AKTIVIS: SEKOLAH RAKYAT TAK PERLU DIBANGUN DARI NOL, PAKAI SAJA YANG SUDAH ADA

Di tengah geliat pemerintah menggagas Sekolah Rakyat sebagai solusi pendidikan untuk anak-anak dari keluarga miskin ekstrem, kritik dan masukan terus berdatangan. Salah satu yang angkat suara adalah aktivis pendidikan dari Tamansiswa, Ki Darmaningtyas. Ia menyarankan agar pemerintah tidak buru-buru membangun sekolah baru, tetapi terlebih dulu memaksimalkan sekolah yang sudah ada di bawah Kementerian Pendidikan Dasar dan Menengah.
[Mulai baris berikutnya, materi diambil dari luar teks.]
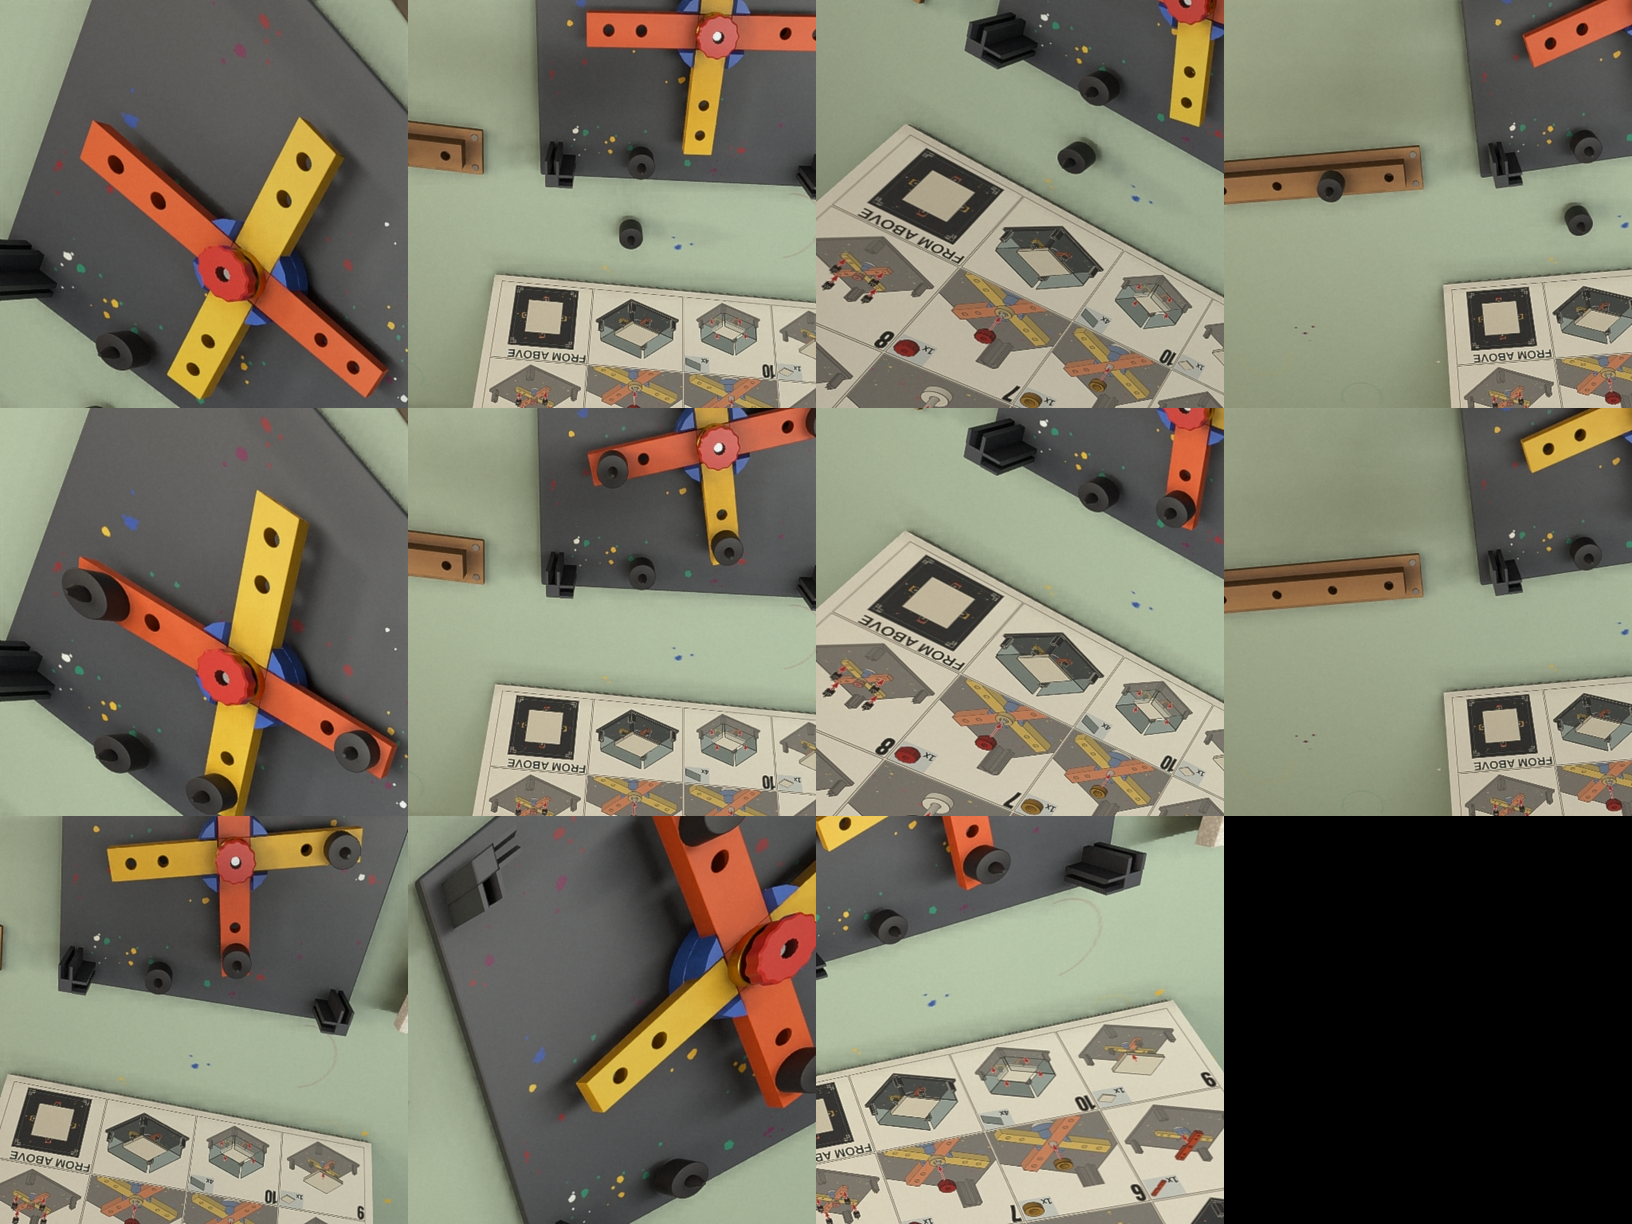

Menurut Darmaningtyas, membangun dari nol akan memakan waktu lama dan anggaran besar. Padahal di lapangan, masih banyak sekolah negeri dan swasta yang justru kekurangan murid. Sekolah-sekolah ini bisa dioptimalkan untuk menjadi pusat pendidikan bagi anak-anak dari keluarga rentan.

“Daripada bangun baru, kenapa tidak manfaatkan saja sekolah yang sudah ada? Banyak kok sekolah yang sepi murid. Tinggal ditambah fasilitas asrama kalau memang butuh tempat tinggal untuk siswa dari daerah terpencil,” ujar Darmaningtyas saat dihubungi InfoPublik, Selasa (15/4/2025).

Ia melihat masalah bukan pada ketersediaan ruang belajar, tetapi pada distribusi dan pemanfaatan yang belum merata. Menurutnya, membangun gedung baru belum tentu menjawab persoalan mendasar pendidikan di Indonesia. Apalagi jika hanya demi label baru yang disebut “Sekolah Rakyat”.

Lebih lanjut, Darmaningtyas menyarankan agar Presiden Prabowo mendorong kebijakan yang lebih simpel namun berdampak luas. Salah satunya dengan menunjuk satu sekolah di setiap daerah sebagai sekolah inklusif yang secara khusus menerima anak-anak dari keluarga miskin ekstrem. Yang penting bukan namanya, tapi manfaat nyatanya.

“Bukan labelnya yang penting, tapi isi dan tujuannya. Kalau memang ingin membantu anak-anak miskin, cukup tunjuk sekolah yang sudah ada, beri dukungan, dan jalankan dengan sungguh-sungguh,” ujarnya.

Ia juga menyoroti peran Kementerian Sosial dalam program ini. Menurutnya, urusan pendidikan seharusnya tetap berada di bawah kementerian yang memiliki otoritas dan pengalaman, yakni Kementerian Pendidikan. Jika dikelola oleh lembaga lain, dikhawatirkan terjadi tumpang tindih dalam kebijakan, kurikulum, dan evaluasi.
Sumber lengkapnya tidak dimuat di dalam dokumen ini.